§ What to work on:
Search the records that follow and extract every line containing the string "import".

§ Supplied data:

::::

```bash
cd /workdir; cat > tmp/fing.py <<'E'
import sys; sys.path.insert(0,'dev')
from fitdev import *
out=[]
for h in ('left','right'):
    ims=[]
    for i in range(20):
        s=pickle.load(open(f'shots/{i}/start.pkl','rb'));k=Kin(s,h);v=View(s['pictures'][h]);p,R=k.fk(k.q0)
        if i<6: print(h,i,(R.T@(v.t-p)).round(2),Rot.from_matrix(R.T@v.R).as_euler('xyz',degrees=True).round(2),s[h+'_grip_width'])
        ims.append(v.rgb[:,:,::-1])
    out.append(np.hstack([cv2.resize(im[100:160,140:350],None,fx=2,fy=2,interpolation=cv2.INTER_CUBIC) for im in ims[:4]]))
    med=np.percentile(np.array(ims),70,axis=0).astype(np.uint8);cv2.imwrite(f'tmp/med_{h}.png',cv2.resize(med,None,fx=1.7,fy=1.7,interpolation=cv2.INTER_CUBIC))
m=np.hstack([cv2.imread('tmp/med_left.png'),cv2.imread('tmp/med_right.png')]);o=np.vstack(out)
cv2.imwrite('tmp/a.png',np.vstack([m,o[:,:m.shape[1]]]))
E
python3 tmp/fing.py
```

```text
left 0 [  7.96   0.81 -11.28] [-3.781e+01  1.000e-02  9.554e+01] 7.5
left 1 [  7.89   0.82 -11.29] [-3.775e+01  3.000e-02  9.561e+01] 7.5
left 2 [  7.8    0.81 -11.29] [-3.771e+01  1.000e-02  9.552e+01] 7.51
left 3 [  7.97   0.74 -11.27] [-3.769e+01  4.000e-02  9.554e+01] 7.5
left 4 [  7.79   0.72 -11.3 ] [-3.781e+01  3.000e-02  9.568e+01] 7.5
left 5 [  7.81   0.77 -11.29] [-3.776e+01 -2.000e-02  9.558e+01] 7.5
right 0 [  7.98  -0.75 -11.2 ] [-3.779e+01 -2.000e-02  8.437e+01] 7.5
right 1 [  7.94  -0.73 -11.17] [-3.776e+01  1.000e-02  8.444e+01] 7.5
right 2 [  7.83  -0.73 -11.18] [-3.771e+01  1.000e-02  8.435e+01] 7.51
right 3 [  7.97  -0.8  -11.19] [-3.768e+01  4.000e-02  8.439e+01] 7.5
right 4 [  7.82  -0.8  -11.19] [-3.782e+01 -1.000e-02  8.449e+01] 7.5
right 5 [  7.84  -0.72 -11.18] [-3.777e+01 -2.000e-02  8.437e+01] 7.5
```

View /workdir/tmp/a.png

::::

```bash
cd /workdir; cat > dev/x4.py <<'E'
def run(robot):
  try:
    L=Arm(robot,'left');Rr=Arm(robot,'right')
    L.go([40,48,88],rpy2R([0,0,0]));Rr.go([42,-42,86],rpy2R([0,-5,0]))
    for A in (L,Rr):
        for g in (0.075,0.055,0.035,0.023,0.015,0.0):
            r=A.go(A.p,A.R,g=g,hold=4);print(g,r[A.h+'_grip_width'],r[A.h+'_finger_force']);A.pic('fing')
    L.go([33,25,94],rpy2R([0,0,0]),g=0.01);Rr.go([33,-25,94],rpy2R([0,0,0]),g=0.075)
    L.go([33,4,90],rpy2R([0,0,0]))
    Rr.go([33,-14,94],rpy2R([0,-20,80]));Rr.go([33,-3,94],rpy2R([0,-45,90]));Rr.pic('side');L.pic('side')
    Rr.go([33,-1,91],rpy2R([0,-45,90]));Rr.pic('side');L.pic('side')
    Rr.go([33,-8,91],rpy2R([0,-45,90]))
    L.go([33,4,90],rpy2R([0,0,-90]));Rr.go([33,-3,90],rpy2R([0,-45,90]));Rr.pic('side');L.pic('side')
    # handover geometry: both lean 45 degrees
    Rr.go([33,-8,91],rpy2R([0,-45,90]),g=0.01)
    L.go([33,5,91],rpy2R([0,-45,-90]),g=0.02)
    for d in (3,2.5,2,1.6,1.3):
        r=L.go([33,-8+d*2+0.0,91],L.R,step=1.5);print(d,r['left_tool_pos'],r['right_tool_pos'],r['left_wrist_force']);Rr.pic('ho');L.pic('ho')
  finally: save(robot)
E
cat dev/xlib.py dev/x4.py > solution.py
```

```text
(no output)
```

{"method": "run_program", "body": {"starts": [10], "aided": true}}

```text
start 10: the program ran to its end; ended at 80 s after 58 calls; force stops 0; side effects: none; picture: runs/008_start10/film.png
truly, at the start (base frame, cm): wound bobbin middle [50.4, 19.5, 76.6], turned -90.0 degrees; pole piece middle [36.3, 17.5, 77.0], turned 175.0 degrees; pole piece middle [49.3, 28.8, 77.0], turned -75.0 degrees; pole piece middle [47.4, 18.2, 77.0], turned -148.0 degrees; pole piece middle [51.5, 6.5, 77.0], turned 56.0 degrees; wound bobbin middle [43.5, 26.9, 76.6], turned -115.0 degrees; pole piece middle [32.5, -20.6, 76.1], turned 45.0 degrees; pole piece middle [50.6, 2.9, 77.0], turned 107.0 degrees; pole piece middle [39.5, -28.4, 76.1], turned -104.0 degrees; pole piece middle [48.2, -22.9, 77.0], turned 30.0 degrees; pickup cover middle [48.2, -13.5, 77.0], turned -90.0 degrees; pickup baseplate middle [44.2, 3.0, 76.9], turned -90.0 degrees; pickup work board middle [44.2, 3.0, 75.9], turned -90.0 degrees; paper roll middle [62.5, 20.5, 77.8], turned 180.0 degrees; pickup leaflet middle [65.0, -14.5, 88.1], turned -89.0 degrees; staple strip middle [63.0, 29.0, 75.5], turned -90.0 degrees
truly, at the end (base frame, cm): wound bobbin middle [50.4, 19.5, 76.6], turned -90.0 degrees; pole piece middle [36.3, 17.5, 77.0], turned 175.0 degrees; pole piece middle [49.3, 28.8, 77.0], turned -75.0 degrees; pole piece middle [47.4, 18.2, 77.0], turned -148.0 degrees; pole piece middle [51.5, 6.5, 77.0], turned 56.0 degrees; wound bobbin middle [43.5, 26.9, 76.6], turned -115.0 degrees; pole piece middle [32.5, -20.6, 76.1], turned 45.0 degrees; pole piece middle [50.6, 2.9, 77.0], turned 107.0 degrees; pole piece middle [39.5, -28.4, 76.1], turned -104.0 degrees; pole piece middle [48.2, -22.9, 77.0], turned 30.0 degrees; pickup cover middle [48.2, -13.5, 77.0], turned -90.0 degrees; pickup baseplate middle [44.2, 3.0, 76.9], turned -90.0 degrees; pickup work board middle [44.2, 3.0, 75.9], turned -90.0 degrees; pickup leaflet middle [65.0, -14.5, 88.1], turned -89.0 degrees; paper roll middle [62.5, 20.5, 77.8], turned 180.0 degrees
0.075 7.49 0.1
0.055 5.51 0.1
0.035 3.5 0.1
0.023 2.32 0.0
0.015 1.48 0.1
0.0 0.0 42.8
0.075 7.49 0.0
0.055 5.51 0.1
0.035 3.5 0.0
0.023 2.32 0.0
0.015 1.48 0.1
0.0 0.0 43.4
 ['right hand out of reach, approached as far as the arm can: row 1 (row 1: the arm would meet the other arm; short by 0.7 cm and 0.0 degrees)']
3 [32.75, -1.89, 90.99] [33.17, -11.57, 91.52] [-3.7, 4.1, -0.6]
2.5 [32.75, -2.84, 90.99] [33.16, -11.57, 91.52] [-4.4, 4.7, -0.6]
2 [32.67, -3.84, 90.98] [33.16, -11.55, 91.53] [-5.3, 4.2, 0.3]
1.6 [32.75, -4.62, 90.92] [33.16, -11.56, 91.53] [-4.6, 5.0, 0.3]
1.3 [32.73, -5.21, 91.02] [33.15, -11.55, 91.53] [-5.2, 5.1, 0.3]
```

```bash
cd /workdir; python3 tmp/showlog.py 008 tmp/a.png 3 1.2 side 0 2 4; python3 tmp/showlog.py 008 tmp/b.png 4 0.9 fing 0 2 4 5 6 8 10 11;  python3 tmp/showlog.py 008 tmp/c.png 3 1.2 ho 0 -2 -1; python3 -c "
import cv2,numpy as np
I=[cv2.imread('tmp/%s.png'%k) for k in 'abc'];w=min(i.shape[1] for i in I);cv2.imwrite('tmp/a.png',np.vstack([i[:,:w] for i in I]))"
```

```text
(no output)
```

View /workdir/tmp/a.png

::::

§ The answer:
import sys; sys.path.insert(0,'dev')
from fitdev import *
import cv2,numpy as np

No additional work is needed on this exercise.